Como el muro de la capital germana, que separaba entre sus cementos dos formas de vivir totalmente distintas, seguramente se sientan tantas personas como yo, o como Paula, que dejaron sus rutinas en un lugar para adaptarse a otras formas de vivir y hacer. Personas que cada vez que visitan o habitan algunos de estos mundos tienen que volver a adaptarse y mimetizarse, camuflando que una mitad de ellas pertenece a otra realidad.

En mi caso esta sensación se ha visto más avivada estos últimos meses. Desde que en 2012 salí la primera vez de casa, siempre he intentado volver de visita como máximo cada cuatro meses y no perder el contacto con mi gente.

Regresaba con frecuencia, pero mi estadía era de un máximo de cinco días. Días que daban para ver rápido a las personas con las que siempre quedaba al volver, desayunar una buena catalana al sol, y volver a empacar.

Este año, el año de la ‘no-planificación-porque-todo-puede-cambiar-de-repente’, el contexto global me dio la oportunidad de poder pasar más de cinco días en casa. Esta vez la estadía se resumió en tres meses improvisados, en los que tuve el regalo de poder reconectar con las costumbres y forma de ser de mi tierra, sus tiempos, su música, sus conversaciones, su clima, su comida, su humor.

Volví a caminar por calles de Badajoz que hace años no transitaba, visité mi barrio de la infancia, saludando a viejos conocidos que aún reconocían mi cara, y pasé por el barrio de mi abuela, donde las vecinas ya con alta edad se alegraban al verme, pese a que tuvieran que hacer el esfuerzo de mantener el cuello alzado al mirarme.

Pero no solo conecté con lo pasado, también tuve la sorpresa de conocer a personas nuevas. Muchas de ellas eran personas con las que eventualmente compartía o a las que conocía de vista, pero que en estos cinco días y nueve años fuera eran imposible de encontrar o de generar un espacio rutinario digno de la creación de una amistad.
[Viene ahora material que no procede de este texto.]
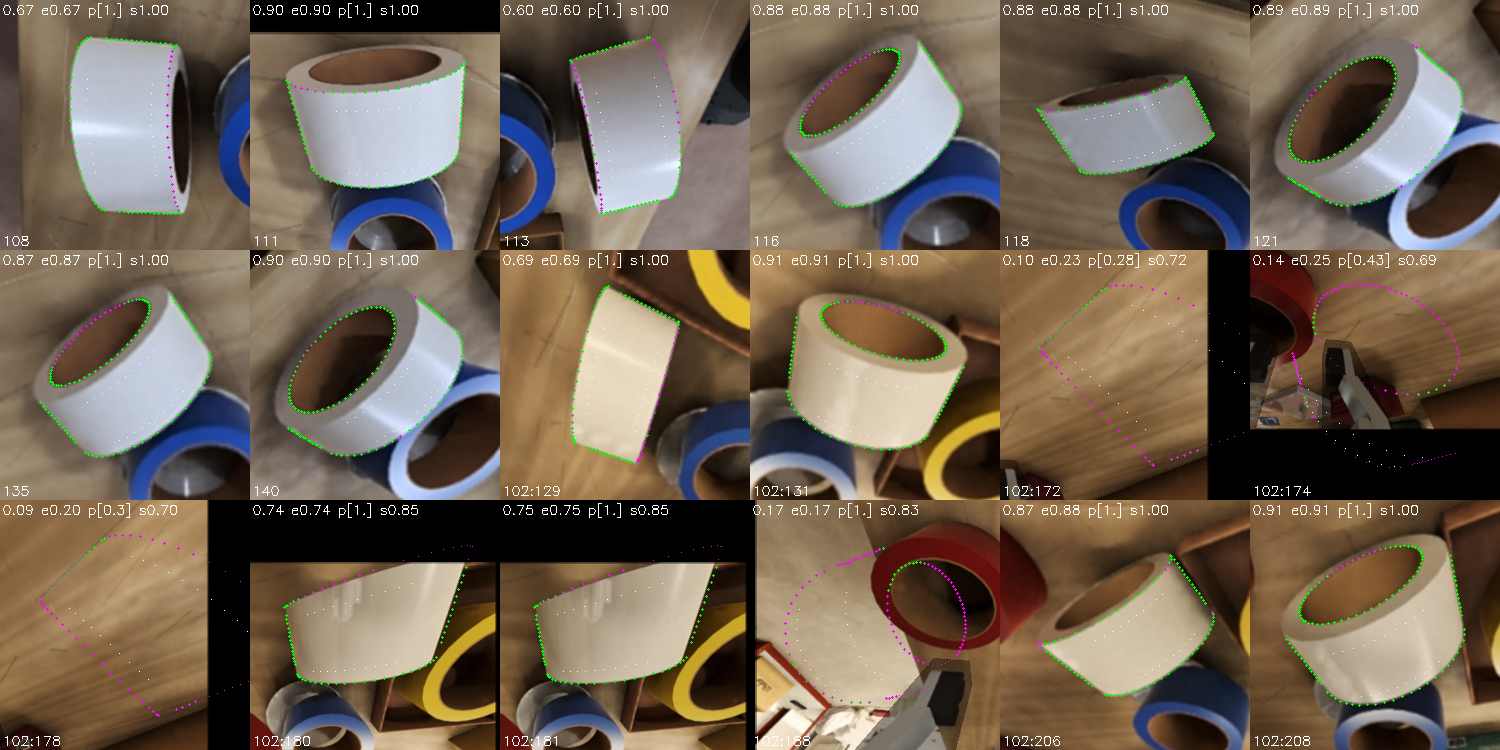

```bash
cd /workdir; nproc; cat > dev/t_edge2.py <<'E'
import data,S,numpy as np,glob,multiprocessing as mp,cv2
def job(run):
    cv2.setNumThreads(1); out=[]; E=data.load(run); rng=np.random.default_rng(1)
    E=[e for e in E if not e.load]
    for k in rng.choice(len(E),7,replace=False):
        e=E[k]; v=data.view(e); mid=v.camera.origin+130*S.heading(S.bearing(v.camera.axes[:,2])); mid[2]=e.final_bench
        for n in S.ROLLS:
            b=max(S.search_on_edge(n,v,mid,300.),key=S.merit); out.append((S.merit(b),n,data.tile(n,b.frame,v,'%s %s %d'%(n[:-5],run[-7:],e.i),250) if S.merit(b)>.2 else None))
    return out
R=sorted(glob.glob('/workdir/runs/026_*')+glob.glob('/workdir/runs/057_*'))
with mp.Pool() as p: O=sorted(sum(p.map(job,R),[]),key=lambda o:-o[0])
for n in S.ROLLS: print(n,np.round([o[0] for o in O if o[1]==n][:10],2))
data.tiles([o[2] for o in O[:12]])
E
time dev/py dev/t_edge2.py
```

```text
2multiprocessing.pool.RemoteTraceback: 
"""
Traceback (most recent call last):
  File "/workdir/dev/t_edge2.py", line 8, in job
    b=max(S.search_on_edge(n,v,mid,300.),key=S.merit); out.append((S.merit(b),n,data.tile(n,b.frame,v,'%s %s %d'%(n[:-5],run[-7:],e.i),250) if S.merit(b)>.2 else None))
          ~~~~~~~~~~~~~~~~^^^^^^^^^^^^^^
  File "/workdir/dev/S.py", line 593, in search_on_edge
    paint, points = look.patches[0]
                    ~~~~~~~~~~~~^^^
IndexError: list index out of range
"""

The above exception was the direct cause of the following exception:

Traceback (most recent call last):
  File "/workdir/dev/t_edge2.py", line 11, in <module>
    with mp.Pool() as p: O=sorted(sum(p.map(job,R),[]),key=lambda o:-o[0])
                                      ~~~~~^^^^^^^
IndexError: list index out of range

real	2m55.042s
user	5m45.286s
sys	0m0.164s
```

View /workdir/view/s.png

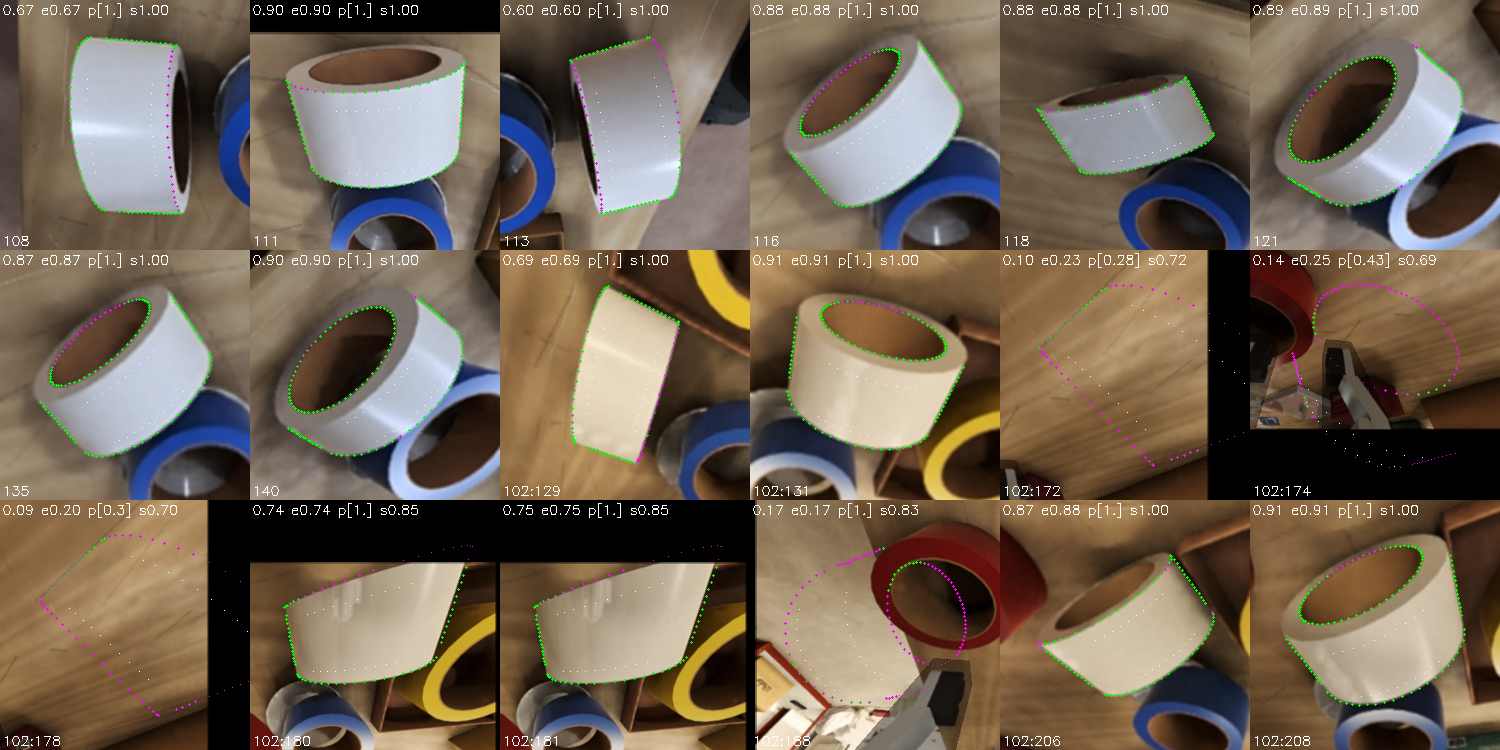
Además, a diferencia de Berlín, donde veo a mis amistades cada tanto y de forma separada, ya que es difícil coincidir en grupo en una ciudad llena de tanto estímulos y planes, en Badajoz para bien o para mal no me quedaba otra que estar ‘tóh’ los días con las mismas personas. Una se hace un máster en las manías de los demás.

Con lágrimas en los ojos dejé en marzo mis raíces y volví a mi actual casa. Esta vez traía algo distinto a otras veces en la maleta; la melancolía de todo lo vivido estos últimos meses y las ganas de volver pronto para poder compartir de nuevo con todos los queridos ocupaban más espacio que el lomo, el salchichón y el queso de oveja que mamá suele entrarme en la maleta cada vez que parto.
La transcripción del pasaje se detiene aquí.